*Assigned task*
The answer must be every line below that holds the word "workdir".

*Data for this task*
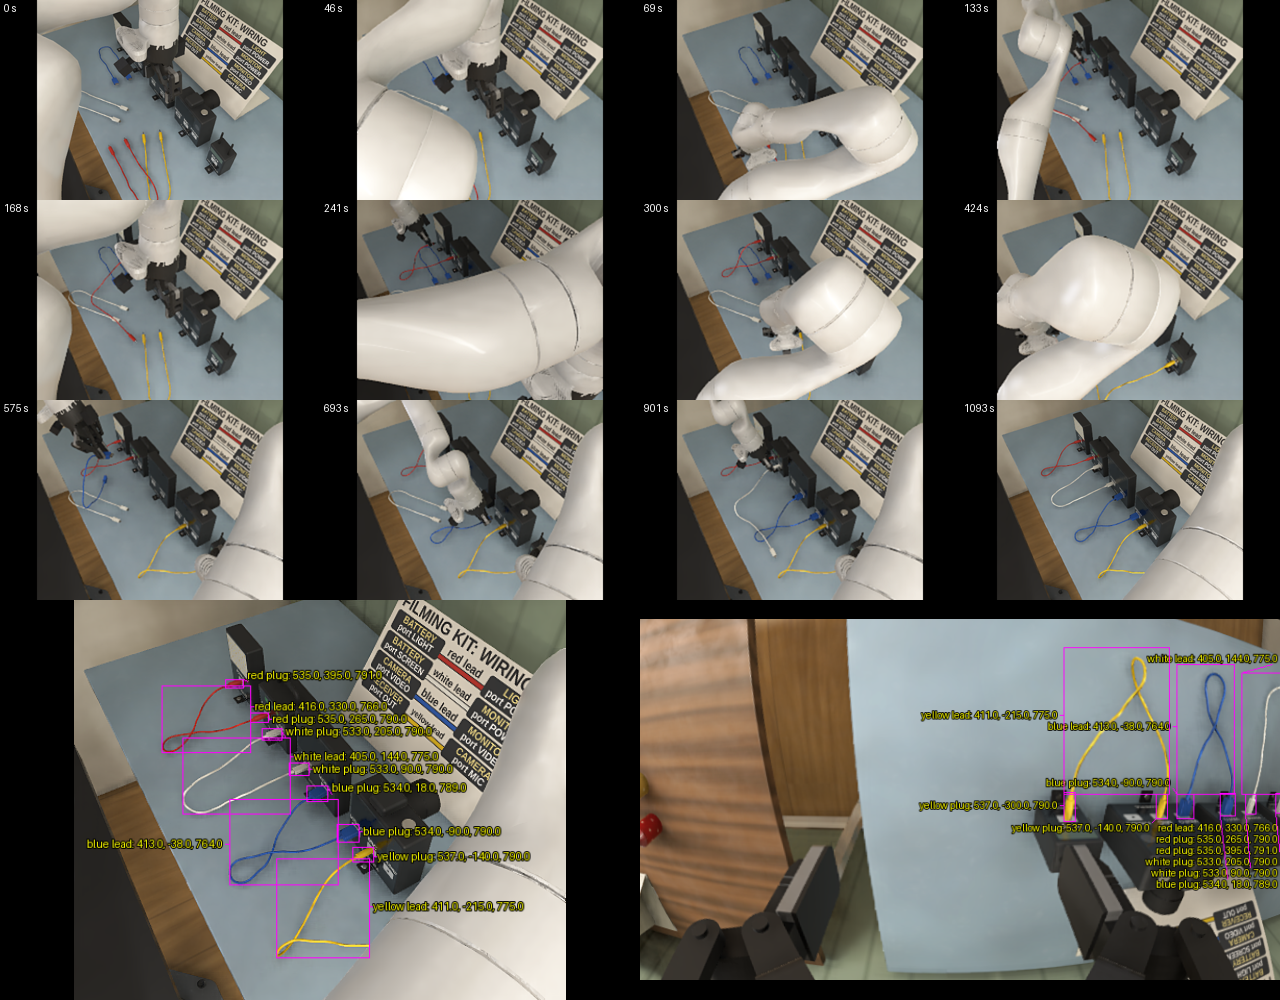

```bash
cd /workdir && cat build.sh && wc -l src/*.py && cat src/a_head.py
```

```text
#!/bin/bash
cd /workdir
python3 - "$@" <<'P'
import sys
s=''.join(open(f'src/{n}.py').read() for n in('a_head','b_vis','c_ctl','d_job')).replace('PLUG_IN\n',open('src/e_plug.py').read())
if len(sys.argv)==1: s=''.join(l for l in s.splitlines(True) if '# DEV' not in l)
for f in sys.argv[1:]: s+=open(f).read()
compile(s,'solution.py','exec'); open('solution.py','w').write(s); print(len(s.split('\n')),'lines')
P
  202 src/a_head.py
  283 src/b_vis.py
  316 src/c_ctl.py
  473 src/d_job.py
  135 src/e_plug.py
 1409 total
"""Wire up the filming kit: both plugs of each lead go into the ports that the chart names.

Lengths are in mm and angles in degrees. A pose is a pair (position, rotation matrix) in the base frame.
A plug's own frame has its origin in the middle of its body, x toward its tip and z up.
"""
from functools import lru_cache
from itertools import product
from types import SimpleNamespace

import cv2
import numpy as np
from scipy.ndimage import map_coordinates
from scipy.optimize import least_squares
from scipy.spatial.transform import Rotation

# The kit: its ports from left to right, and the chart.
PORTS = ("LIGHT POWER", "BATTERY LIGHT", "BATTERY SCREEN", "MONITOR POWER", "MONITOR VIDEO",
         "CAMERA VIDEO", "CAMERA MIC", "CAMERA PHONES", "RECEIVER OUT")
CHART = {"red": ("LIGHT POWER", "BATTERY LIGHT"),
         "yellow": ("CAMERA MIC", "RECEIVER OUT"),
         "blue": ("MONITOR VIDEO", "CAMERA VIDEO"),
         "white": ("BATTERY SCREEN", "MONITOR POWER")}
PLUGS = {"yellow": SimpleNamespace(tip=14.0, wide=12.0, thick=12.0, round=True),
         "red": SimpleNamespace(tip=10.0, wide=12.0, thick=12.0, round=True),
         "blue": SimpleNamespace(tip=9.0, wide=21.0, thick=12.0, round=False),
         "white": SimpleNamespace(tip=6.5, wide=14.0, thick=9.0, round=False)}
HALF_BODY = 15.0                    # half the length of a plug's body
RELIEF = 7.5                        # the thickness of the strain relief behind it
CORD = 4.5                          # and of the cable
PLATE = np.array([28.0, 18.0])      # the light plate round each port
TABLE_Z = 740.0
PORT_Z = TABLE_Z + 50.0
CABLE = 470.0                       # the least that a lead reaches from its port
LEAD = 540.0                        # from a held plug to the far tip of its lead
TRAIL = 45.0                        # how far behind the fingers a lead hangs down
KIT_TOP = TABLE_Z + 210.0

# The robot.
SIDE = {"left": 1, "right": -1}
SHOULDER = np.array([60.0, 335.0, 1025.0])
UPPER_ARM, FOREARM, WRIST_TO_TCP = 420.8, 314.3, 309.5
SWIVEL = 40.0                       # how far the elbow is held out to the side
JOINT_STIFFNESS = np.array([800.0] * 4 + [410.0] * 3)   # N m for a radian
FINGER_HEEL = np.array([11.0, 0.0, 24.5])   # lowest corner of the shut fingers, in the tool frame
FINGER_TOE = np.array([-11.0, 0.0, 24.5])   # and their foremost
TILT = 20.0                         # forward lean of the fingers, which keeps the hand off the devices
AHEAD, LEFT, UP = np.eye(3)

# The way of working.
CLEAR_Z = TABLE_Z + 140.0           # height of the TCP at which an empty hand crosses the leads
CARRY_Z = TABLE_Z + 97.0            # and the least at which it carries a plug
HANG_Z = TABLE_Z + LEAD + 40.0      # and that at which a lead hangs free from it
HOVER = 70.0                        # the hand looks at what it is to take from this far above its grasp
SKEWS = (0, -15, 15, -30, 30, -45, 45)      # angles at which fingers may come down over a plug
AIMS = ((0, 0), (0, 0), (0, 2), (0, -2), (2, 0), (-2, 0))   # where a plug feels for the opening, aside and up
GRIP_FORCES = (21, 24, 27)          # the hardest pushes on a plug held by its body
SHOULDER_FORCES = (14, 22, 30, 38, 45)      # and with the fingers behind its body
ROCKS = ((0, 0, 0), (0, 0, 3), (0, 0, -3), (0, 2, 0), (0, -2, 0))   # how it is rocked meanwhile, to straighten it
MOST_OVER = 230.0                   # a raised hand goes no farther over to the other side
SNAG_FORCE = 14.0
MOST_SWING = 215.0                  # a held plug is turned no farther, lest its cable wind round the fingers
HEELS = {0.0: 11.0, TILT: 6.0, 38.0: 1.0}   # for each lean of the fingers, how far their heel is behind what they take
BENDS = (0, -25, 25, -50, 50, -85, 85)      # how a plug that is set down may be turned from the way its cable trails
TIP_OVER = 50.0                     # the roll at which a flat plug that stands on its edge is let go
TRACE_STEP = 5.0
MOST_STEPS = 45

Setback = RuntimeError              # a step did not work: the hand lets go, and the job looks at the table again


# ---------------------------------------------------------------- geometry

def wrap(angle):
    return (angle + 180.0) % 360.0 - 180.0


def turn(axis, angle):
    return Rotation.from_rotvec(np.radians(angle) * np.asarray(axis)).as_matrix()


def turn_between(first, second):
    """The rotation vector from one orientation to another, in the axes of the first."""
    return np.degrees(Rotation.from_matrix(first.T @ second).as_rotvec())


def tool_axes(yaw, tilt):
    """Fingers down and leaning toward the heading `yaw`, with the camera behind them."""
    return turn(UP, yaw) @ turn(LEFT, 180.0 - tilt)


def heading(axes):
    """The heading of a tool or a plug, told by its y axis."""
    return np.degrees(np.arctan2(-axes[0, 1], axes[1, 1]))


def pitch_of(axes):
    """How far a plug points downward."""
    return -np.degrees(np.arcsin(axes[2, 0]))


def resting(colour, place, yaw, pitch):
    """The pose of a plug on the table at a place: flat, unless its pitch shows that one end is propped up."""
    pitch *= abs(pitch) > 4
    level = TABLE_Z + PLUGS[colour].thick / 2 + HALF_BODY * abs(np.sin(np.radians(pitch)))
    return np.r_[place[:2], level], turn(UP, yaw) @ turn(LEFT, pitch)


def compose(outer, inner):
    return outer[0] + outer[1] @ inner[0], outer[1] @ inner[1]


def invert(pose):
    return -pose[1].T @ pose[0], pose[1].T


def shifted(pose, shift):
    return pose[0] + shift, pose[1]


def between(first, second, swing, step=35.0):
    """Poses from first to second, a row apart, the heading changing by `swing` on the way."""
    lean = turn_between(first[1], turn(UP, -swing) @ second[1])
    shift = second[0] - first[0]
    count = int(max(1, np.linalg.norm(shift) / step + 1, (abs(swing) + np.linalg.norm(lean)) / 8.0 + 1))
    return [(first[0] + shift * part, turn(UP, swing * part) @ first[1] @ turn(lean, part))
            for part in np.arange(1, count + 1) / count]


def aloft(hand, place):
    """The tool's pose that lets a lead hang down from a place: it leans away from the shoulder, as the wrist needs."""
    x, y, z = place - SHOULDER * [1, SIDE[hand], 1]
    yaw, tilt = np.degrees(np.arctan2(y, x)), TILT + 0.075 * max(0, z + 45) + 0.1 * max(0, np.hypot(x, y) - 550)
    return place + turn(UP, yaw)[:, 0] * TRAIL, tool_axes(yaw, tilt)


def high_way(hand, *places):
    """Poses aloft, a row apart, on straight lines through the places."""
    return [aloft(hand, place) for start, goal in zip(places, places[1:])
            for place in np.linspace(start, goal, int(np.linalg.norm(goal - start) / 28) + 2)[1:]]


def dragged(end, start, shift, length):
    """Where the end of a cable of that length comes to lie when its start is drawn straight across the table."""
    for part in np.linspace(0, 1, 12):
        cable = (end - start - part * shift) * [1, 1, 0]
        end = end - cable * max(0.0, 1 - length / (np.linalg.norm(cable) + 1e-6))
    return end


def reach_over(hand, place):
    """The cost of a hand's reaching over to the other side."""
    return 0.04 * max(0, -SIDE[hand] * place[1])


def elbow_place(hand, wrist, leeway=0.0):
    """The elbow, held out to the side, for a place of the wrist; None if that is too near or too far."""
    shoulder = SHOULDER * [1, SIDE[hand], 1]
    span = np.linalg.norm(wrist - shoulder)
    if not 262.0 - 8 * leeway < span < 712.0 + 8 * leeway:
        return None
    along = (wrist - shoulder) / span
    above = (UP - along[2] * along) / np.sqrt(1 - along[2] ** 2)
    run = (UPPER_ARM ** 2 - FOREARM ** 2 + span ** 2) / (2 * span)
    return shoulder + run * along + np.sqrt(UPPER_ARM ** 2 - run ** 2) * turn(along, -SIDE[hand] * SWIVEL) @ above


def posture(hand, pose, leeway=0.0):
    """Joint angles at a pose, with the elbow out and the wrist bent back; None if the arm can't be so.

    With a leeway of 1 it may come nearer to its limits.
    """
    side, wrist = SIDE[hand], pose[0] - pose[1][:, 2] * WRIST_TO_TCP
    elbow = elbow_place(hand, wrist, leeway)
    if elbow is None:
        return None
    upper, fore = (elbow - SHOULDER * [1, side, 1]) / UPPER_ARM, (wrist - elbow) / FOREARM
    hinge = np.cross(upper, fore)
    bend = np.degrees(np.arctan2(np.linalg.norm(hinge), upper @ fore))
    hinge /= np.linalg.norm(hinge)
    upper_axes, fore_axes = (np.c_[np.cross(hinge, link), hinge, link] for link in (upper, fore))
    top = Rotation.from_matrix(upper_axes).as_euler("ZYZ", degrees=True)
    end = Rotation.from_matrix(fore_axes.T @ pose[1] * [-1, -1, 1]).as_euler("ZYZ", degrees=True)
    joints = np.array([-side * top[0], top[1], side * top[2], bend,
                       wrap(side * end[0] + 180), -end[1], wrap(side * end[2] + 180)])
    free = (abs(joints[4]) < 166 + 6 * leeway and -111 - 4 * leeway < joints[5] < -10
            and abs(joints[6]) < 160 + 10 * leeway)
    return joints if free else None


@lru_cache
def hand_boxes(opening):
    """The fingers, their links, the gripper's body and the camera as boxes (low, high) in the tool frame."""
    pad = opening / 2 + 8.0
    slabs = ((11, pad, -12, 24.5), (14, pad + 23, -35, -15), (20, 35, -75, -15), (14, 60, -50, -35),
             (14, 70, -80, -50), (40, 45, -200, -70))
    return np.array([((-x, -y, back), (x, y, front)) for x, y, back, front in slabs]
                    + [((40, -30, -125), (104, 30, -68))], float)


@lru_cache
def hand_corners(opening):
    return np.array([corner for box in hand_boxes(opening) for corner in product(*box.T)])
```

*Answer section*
cd /workdir && cat build.sh && wc -l src/*.py && cat src/a_head.py
cd /workdir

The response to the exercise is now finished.